• New contaminated land guidance putting UK public at risk, claims CIEH

Soil Remediation

New contaminated land guidance putting UK public at risk, claims CIEH

The Chartered Institute of Environmental Health (CIEH) today criticised changes to government guidance which could see developers building on land currently considered contaminated. Under the Government’s proposals as much as 300,000 hectares of land would be covered by the new rules – an area the size of greater London and Manchester combined.

The contaminated land regime is administered in local authorities by the CIEH’s members – environmental health practitioners (EHPs).

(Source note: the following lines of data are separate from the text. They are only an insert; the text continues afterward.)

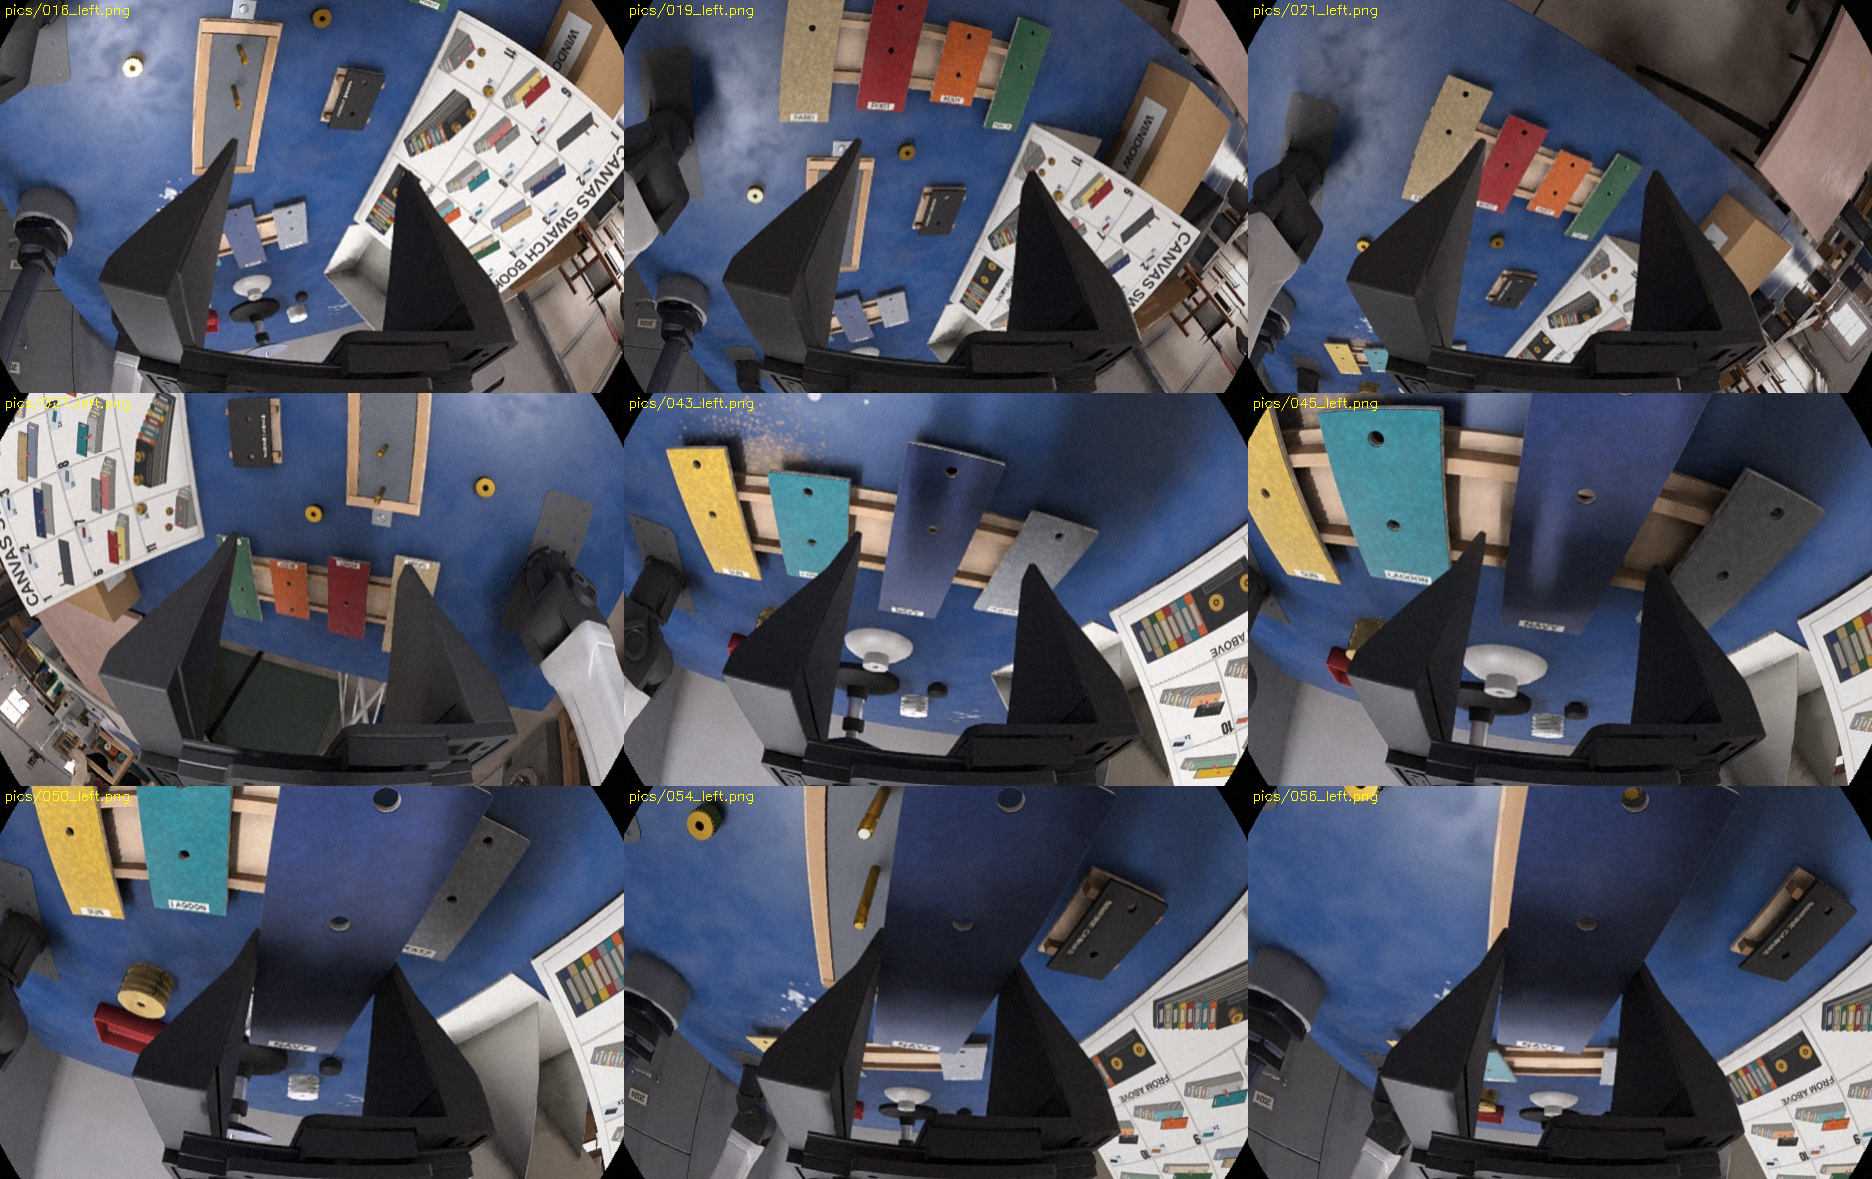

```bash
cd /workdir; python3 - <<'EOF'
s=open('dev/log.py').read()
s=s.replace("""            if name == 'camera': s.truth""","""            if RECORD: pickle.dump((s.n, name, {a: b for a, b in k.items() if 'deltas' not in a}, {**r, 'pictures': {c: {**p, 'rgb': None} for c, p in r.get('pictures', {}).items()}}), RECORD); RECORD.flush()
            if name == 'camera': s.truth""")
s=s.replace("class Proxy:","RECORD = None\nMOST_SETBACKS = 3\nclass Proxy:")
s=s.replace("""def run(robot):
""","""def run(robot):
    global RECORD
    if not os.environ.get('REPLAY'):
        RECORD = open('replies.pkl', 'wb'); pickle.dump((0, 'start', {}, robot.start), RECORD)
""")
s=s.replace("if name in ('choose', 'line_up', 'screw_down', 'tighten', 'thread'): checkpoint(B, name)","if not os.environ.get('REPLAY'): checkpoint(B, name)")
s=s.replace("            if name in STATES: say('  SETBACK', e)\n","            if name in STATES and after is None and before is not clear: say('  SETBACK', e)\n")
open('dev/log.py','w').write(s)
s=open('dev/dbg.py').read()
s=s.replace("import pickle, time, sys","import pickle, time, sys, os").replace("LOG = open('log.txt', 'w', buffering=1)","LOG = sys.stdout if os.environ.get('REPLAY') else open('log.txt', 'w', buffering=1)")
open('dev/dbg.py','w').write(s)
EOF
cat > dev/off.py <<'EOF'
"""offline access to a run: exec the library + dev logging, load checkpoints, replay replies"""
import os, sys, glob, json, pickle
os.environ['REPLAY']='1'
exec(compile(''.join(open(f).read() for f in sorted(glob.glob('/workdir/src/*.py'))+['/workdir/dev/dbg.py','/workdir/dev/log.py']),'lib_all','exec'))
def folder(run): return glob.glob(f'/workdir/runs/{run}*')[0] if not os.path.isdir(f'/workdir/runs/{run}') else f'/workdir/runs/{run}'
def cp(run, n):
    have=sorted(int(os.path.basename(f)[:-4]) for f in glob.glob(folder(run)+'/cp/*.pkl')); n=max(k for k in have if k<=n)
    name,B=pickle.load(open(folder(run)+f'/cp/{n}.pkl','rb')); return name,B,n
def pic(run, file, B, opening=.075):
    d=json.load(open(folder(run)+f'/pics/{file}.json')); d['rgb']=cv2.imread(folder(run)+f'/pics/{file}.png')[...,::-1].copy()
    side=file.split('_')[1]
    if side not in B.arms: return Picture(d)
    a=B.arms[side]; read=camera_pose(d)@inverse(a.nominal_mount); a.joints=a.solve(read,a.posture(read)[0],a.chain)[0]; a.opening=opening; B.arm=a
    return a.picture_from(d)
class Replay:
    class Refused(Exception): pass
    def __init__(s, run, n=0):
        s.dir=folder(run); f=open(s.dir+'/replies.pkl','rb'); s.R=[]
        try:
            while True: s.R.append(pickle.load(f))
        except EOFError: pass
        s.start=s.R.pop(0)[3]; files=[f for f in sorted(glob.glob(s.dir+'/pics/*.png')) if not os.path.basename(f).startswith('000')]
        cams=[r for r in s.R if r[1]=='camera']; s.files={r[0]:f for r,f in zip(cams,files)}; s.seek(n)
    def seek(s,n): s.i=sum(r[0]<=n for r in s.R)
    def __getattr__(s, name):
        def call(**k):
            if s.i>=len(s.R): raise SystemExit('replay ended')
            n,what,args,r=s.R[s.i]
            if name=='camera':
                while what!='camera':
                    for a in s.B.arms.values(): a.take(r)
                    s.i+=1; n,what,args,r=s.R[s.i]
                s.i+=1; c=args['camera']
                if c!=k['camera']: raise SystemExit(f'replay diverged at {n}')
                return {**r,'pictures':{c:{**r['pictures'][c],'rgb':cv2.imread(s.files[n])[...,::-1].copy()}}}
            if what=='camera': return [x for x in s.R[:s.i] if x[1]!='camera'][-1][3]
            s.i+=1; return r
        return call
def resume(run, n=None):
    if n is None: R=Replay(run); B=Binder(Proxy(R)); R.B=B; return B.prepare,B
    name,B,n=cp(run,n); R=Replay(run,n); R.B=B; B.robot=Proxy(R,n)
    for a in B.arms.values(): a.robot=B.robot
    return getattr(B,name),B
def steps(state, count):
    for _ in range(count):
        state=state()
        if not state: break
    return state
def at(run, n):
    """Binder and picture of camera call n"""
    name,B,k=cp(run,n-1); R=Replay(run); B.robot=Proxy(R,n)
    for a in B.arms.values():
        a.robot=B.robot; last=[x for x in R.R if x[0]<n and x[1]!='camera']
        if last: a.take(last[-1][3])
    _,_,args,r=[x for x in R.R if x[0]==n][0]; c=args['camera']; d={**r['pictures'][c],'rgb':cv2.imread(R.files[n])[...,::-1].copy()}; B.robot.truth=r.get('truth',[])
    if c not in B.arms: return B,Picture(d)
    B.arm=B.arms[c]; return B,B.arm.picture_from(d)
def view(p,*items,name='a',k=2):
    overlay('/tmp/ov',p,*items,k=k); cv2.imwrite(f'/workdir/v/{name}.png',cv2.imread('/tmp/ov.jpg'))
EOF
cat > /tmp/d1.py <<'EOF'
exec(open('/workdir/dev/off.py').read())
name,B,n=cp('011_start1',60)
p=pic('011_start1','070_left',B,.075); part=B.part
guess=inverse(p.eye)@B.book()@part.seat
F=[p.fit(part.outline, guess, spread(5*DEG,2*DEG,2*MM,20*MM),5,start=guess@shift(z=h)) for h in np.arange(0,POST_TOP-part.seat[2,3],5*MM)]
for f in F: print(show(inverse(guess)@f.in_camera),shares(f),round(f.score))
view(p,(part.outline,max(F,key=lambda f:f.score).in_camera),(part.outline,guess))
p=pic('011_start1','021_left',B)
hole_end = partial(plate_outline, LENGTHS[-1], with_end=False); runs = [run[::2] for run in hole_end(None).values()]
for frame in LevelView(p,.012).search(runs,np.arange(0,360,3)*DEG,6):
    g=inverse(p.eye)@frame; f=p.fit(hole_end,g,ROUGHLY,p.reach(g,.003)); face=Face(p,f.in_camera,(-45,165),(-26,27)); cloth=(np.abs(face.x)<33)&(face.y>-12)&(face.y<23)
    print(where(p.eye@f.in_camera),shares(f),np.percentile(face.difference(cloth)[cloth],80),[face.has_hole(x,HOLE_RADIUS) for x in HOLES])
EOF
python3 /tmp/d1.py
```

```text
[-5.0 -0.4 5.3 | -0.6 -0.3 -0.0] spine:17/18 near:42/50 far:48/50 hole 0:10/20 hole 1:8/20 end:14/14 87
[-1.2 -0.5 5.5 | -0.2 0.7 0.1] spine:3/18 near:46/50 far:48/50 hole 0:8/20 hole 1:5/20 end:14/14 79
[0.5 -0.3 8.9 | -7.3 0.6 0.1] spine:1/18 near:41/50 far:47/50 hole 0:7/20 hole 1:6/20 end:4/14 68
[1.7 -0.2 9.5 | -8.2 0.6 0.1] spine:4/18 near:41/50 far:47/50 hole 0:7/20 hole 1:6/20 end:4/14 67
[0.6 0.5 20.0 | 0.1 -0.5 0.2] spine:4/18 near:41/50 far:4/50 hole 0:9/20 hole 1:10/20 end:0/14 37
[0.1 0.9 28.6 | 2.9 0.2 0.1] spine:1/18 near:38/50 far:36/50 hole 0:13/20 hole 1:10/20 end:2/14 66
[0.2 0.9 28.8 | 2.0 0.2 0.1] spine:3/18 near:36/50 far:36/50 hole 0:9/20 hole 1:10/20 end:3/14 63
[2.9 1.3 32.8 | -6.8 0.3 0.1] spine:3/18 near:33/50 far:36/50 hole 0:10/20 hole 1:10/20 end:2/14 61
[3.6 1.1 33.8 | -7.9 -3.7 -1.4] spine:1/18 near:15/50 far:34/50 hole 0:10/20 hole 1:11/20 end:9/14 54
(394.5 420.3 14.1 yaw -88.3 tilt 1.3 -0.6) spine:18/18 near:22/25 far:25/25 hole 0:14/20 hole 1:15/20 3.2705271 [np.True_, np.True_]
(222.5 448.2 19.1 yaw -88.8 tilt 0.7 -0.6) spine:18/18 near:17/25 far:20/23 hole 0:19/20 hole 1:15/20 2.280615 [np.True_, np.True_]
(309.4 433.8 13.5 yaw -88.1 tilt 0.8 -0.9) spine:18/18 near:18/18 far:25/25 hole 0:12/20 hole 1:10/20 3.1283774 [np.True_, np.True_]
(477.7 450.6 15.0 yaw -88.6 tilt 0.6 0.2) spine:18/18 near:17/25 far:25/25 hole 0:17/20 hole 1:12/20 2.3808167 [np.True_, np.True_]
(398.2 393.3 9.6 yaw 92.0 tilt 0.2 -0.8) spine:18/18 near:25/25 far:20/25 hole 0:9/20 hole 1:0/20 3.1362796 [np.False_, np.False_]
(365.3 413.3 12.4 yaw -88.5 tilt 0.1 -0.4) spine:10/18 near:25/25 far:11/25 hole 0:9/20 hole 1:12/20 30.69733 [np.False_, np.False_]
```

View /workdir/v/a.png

The CIEH says that the guidelines would water down current science-based risk assessments, which could result in fewer sites being treated before they are built on. Other changes include introducing consideration of social and environmental costs into decisions which previously have been made on health grounds and a number of detailed amendments which will discourage authorities from declaring land to be 'contaminated'.

According to the Government, local authorities' powers have played a very important role in dealing with land contamination, but the original guidance failed adequately to explain how to decide if land is sufficiently contaminated to require clean-up or not. That has been a cause of uncertainty, which has been responsible for slow progress on some poor decisions.

The CIEH disagrees with this, placing that responsibility squarely back on the government.

Commenting, Howard Price, CIEH Principal Policy, said:

“The Statutory Guidance is not to blame here: though 12 years have now passed, the Government has failed to produce the additional technical guidance it depends on.

“'A further drag on activity has been that in the last year the Government agreed to fund a total of only 17 bids for site investigations.”

Adding, Howard Price, said:

“ Changes in the new guidance appear collectively to raise the bar on what will qualify as 'contaminated' still without addressing the problem of making the line between that and 'not contaminated' any clearer. They may make developing some sites easier but at a lower standard of health protection.”